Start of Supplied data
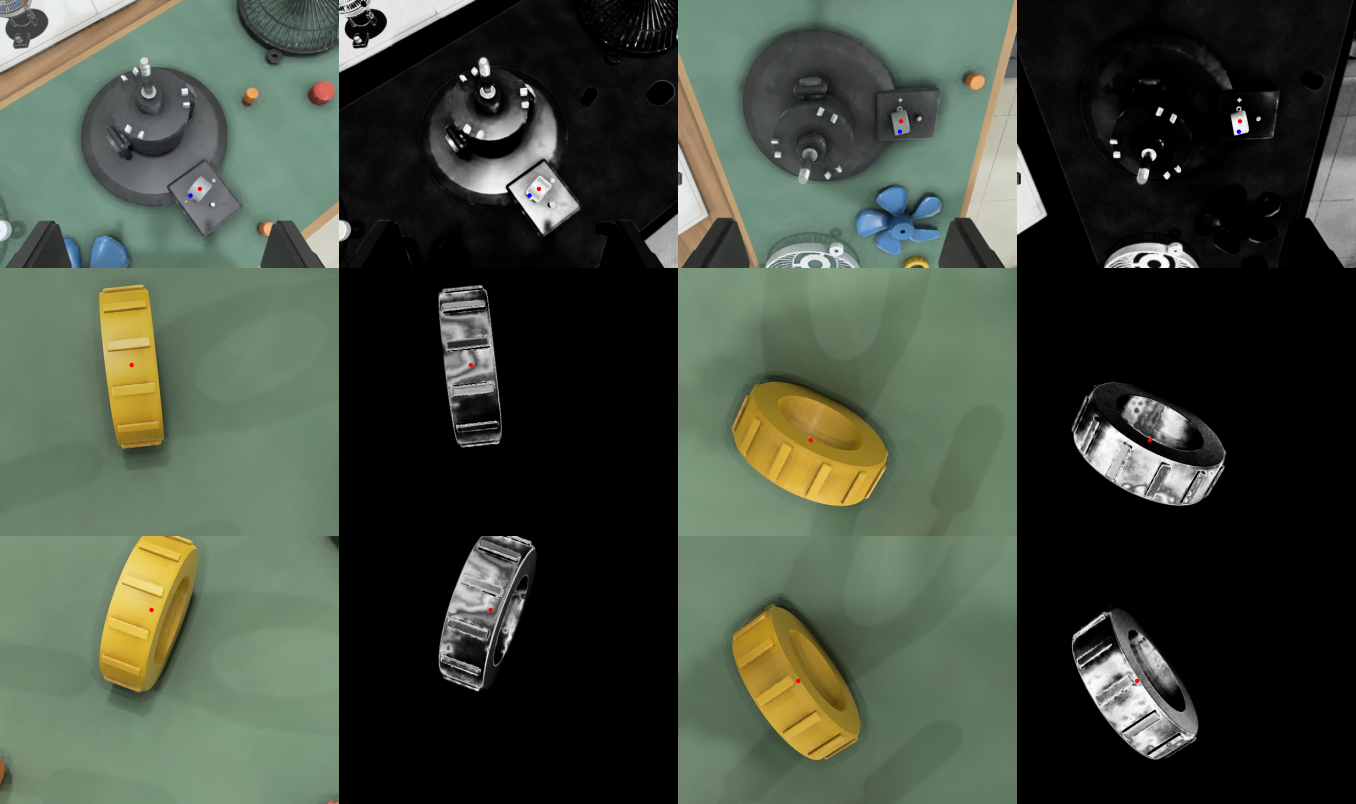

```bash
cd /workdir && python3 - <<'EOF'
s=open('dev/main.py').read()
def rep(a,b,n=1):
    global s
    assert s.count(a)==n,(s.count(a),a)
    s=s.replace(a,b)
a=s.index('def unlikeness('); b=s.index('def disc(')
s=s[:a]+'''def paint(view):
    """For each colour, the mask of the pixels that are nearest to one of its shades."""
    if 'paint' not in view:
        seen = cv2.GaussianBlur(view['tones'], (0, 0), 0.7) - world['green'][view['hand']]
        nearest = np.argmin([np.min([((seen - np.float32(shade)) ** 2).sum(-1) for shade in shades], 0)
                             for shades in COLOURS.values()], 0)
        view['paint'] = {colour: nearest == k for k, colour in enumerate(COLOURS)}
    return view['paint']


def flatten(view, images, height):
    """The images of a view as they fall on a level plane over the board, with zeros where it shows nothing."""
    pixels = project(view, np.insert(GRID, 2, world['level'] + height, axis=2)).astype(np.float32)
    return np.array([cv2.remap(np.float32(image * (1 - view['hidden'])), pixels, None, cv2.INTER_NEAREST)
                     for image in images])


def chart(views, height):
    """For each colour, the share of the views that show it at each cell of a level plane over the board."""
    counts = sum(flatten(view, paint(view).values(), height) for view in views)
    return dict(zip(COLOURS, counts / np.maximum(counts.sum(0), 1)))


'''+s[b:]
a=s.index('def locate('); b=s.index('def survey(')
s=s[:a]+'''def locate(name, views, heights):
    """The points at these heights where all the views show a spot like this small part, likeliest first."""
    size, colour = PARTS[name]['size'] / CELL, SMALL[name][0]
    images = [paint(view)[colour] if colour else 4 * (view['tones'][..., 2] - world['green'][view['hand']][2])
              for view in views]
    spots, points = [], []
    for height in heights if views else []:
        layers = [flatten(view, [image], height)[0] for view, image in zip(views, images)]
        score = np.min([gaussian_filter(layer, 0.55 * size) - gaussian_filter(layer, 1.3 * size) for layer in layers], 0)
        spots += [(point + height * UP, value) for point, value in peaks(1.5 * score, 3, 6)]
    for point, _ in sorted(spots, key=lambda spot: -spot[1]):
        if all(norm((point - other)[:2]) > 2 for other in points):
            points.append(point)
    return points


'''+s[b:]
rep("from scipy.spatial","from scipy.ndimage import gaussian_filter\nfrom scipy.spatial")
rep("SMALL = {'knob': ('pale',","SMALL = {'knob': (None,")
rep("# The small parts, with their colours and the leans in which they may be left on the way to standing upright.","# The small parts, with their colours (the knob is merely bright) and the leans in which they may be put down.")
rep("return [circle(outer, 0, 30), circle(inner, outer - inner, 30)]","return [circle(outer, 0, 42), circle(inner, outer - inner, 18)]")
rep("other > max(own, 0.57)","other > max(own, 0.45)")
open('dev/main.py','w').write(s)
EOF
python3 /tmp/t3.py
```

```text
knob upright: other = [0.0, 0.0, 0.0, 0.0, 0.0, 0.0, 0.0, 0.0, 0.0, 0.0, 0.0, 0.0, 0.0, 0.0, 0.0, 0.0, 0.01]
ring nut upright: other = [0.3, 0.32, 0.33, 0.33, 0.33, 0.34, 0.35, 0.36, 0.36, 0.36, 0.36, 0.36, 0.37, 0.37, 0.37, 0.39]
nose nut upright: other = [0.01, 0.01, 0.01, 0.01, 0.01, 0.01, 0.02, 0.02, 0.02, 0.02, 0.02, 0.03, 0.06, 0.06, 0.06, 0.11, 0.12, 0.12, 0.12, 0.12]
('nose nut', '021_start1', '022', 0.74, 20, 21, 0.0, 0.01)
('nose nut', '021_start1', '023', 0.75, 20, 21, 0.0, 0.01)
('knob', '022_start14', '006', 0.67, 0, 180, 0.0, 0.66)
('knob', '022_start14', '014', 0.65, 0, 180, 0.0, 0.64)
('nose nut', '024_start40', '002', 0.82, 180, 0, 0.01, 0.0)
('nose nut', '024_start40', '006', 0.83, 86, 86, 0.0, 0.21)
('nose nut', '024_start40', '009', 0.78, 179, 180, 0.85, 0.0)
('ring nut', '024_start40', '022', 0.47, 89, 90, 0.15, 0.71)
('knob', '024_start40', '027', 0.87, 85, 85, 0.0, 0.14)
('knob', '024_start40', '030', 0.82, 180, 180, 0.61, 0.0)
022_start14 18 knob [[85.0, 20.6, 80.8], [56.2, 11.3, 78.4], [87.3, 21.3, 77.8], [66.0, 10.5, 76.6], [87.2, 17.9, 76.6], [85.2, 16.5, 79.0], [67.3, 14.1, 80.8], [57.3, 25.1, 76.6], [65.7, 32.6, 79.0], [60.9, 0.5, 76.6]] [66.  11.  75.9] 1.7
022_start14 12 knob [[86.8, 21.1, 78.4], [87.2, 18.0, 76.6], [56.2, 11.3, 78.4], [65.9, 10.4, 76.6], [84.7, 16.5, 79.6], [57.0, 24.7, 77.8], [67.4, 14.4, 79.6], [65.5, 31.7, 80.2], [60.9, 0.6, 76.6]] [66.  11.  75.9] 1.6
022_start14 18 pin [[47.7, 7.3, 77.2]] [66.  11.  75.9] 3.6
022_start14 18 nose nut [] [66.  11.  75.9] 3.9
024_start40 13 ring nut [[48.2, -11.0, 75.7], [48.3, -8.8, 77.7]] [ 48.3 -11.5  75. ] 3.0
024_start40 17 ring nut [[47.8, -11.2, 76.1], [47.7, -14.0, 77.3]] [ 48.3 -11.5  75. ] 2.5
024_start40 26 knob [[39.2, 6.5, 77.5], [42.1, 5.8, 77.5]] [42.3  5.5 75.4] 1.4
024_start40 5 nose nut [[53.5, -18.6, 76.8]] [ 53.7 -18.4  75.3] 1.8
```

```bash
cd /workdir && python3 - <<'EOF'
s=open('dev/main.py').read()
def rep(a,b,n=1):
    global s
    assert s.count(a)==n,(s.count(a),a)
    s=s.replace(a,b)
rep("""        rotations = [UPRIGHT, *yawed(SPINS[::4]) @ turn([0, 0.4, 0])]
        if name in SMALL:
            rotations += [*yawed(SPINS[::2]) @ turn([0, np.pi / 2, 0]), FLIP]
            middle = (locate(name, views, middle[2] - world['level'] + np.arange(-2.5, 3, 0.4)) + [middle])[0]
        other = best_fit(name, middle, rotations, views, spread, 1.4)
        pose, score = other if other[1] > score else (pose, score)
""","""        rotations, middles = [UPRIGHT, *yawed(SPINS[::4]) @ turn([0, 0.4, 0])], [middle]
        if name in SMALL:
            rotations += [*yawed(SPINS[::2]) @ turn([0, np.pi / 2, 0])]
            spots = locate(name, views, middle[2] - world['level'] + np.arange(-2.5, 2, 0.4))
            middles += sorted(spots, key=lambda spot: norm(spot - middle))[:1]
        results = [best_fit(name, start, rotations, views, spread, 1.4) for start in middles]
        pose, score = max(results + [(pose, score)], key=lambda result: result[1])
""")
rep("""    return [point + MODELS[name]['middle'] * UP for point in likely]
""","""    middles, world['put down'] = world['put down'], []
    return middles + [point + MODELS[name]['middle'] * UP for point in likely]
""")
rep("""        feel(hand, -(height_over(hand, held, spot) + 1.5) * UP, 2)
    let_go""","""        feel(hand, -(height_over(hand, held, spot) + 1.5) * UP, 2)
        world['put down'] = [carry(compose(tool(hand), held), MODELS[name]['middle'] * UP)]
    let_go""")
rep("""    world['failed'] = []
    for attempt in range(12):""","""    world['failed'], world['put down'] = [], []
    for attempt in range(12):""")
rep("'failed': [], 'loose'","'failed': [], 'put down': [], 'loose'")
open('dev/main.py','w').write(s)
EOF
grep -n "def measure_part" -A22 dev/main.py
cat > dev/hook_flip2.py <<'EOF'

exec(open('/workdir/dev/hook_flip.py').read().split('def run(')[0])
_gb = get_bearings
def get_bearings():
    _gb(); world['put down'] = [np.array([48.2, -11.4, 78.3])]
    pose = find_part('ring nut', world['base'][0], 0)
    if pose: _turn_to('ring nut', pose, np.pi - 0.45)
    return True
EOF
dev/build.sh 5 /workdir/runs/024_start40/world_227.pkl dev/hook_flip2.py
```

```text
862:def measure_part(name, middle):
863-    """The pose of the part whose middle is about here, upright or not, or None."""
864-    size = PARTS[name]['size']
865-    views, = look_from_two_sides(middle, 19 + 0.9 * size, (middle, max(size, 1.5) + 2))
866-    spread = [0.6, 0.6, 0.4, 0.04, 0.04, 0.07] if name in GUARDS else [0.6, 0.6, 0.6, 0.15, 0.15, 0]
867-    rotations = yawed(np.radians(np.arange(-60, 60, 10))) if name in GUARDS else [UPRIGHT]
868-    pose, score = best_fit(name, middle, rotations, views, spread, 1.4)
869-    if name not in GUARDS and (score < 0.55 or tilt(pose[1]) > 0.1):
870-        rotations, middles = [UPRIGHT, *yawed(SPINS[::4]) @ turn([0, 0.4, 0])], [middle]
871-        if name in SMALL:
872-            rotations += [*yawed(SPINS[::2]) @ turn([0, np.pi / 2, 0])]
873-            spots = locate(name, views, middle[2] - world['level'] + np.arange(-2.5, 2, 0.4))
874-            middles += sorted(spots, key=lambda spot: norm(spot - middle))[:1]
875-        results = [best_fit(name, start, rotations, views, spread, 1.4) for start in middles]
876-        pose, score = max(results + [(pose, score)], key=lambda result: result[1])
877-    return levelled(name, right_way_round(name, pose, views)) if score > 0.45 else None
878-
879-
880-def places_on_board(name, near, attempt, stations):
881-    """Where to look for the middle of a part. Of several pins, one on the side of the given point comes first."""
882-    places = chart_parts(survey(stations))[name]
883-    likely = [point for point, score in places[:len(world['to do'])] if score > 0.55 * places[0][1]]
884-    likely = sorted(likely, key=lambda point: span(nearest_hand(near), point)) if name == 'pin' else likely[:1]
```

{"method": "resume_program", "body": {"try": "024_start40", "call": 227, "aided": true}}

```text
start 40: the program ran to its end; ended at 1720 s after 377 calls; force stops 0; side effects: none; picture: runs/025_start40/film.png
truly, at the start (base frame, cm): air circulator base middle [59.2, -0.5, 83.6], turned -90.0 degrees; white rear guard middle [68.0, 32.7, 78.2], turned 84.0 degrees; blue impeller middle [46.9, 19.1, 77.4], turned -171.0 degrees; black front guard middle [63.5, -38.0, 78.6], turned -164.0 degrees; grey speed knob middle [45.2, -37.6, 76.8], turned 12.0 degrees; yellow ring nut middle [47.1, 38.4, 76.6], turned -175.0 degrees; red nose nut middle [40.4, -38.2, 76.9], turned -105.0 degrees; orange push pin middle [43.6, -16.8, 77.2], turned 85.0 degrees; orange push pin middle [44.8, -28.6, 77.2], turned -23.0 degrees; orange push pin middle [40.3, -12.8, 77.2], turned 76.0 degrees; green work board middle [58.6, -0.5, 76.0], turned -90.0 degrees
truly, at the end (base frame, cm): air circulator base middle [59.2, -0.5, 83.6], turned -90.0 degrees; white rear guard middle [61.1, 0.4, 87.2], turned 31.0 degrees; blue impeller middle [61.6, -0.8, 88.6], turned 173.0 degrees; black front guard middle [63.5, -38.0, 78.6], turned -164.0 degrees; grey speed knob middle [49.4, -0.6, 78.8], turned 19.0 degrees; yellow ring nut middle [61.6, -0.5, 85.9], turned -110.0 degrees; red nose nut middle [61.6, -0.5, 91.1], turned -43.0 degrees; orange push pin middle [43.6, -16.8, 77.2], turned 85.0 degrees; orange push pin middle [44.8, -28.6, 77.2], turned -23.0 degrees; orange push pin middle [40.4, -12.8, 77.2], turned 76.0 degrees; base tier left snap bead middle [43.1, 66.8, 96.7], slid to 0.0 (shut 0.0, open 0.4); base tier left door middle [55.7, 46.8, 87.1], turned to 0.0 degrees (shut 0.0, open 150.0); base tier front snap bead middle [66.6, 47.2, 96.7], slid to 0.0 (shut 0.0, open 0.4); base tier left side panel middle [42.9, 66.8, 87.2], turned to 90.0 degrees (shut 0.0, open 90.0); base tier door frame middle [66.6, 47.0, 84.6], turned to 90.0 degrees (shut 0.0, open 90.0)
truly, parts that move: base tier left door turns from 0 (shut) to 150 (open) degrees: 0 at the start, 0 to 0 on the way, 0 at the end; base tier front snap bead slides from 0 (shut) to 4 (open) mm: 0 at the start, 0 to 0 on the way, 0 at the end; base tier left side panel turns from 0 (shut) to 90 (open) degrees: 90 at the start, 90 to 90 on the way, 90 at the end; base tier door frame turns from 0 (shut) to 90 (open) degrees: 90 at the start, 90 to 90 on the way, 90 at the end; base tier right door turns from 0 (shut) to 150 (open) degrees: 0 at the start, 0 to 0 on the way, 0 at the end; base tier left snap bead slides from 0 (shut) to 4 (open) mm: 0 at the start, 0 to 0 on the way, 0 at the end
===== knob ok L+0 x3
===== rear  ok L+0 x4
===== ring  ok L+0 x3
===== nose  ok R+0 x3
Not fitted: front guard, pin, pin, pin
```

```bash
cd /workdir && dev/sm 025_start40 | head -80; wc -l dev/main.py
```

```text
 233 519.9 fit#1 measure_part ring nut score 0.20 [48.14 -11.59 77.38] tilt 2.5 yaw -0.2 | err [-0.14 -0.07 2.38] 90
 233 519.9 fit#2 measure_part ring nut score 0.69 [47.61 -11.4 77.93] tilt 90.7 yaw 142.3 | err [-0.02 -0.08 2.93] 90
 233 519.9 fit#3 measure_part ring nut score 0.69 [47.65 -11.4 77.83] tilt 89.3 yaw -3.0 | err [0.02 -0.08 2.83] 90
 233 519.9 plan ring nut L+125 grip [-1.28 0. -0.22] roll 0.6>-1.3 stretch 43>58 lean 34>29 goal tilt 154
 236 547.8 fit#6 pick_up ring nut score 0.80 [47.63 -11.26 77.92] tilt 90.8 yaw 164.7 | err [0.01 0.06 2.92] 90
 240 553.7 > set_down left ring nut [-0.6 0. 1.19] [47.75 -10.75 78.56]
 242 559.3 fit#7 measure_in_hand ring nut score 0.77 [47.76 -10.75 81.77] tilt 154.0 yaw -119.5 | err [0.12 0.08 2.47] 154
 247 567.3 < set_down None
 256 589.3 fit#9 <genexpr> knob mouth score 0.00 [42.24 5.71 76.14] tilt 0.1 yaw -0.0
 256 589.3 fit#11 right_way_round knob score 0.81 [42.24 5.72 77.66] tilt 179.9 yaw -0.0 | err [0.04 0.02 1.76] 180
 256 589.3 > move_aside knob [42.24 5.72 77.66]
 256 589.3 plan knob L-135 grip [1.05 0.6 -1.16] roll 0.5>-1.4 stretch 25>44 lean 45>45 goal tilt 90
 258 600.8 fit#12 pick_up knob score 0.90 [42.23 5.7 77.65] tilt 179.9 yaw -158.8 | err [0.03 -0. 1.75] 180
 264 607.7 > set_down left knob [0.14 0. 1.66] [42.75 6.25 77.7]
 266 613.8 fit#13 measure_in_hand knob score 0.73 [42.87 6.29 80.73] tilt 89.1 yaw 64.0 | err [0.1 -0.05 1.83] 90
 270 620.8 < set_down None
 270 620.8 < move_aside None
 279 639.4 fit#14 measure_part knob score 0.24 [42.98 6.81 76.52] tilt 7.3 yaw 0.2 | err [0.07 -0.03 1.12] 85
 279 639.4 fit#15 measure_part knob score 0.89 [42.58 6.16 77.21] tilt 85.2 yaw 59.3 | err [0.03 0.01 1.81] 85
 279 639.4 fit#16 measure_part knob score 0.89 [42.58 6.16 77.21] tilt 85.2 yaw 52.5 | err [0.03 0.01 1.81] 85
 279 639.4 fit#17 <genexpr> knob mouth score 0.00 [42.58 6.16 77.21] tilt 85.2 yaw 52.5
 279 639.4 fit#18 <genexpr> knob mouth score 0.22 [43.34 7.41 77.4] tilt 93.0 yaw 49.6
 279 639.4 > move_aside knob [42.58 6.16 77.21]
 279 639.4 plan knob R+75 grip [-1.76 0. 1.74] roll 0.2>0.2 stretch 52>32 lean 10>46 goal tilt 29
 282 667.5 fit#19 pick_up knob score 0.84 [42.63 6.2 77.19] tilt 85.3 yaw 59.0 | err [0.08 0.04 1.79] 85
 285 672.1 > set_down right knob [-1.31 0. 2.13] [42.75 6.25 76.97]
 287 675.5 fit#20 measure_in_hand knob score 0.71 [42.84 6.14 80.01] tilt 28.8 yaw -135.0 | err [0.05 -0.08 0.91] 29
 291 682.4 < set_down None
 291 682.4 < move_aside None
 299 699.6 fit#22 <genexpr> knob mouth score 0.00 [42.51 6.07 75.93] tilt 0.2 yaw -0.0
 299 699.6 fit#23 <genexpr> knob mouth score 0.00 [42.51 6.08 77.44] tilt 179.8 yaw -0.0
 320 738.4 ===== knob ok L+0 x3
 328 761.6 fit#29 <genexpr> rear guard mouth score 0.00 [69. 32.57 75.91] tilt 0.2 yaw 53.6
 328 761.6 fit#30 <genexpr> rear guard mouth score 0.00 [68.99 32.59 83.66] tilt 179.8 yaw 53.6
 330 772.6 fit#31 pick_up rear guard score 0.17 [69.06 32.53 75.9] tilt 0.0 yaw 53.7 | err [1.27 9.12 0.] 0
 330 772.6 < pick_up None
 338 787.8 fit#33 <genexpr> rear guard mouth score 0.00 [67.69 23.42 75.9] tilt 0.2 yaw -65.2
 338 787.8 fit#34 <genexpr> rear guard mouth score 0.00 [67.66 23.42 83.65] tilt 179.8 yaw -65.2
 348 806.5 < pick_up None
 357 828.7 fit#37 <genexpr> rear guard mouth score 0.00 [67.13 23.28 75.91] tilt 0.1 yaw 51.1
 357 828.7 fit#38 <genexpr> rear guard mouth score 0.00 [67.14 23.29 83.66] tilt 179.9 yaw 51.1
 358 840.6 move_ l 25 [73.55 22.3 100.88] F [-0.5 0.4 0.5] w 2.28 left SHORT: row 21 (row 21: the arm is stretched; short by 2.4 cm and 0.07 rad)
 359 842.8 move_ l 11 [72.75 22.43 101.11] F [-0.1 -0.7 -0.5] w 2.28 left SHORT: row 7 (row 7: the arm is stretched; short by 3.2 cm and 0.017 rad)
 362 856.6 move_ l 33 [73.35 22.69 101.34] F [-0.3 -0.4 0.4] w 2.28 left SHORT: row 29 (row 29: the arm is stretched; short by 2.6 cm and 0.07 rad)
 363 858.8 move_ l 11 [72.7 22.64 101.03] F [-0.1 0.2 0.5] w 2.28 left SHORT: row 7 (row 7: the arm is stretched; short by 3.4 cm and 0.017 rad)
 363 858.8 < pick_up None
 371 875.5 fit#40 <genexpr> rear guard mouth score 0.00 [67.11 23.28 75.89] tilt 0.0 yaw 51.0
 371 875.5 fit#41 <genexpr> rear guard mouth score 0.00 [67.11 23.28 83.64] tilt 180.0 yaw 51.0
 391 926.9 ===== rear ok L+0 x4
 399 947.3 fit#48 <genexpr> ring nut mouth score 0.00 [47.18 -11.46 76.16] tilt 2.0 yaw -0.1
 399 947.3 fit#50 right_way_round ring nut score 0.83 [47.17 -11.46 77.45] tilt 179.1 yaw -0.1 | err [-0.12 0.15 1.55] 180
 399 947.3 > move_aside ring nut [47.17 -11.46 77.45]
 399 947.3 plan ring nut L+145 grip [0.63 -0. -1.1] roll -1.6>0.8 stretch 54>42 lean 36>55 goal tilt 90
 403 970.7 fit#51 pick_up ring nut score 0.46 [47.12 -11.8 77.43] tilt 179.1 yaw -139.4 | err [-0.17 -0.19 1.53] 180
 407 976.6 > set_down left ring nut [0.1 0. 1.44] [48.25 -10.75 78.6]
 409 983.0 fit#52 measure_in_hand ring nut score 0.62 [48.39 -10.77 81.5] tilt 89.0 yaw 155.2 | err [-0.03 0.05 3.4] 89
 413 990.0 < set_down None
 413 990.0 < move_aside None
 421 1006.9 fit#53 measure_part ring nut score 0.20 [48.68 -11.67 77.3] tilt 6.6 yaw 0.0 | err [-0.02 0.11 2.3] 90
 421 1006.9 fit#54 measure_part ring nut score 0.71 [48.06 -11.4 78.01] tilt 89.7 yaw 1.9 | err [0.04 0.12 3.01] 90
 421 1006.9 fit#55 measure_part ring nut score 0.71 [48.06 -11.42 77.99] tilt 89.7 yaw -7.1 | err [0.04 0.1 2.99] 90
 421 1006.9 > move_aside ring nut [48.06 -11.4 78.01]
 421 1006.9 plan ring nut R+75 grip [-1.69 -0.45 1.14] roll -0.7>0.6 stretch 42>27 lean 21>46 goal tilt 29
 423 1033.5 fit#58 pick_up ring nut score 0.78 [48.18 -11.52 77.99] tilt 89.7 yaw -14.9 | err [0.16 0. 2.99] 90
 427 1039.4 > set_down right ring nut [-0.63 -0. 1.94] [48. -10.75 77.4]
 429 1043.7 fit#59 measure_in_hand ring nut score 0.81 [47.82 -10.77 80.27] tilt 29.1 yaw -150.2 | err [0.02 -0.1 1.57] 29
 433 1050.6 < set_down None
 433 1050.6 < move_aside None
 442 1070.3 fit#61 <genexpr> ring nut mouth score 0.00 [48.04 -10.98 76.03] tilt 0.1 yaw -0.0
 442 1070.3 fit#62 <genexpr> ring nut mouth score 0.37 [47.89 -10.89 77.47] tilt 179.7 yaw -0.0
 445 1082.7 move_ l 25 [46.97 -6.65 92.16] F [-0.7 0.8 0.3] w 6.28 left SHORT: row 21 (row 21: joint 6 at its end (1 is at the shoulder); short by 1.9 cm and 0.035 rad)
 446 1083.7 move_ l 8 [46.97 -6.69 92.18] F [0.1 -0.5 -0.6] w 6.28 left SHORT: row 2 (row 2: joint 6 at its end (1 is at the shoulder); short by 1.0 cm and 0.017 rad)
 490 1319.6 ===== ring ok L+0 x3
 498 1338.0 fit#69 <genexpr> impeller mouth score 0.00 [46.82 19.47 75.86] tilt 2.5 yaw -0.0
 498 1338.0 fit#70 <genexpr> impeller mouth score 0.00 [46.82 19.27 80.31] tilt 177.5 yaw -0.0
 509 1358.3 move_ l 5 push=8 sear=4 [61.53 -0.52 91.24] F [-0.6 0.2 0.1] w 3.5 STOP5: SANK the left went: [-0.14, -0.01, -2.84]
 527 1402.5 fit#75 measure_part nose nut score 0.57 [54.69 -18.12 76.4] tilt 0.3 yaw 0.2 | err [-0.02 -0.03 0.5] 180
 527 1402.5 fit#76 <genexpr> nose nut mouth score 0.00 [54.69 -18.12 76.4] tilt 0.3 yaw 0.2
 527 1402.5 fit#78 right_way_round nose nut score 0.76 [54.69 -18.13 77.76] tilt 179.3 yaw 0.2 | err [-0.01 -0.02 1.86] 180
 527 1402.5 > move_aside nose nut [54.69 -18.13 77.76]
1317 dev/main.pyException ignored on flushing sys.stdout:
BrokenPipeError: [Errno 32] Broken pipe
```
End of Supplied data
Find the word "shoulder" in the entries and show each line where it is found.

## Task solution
 445 1082.7 move_ l 25 [46.97 -6.65 92.16] F [-0.7 0.8 0.3] w 6.28 left SHORT: row 21 (row 21: joint 6 at its end (1 is at the shoulder); short by 1.9 cm and 0.035 rad)
 446 1083.7 move_ l 8 [46.97 -6.69 92.18] F [0.1 -0.5 -0.6] w 6.28 left SHORT: row 2 (row 2: joint 6 at its end (1 is at the shoulder); short by 1.0 cm and 0.017 rad)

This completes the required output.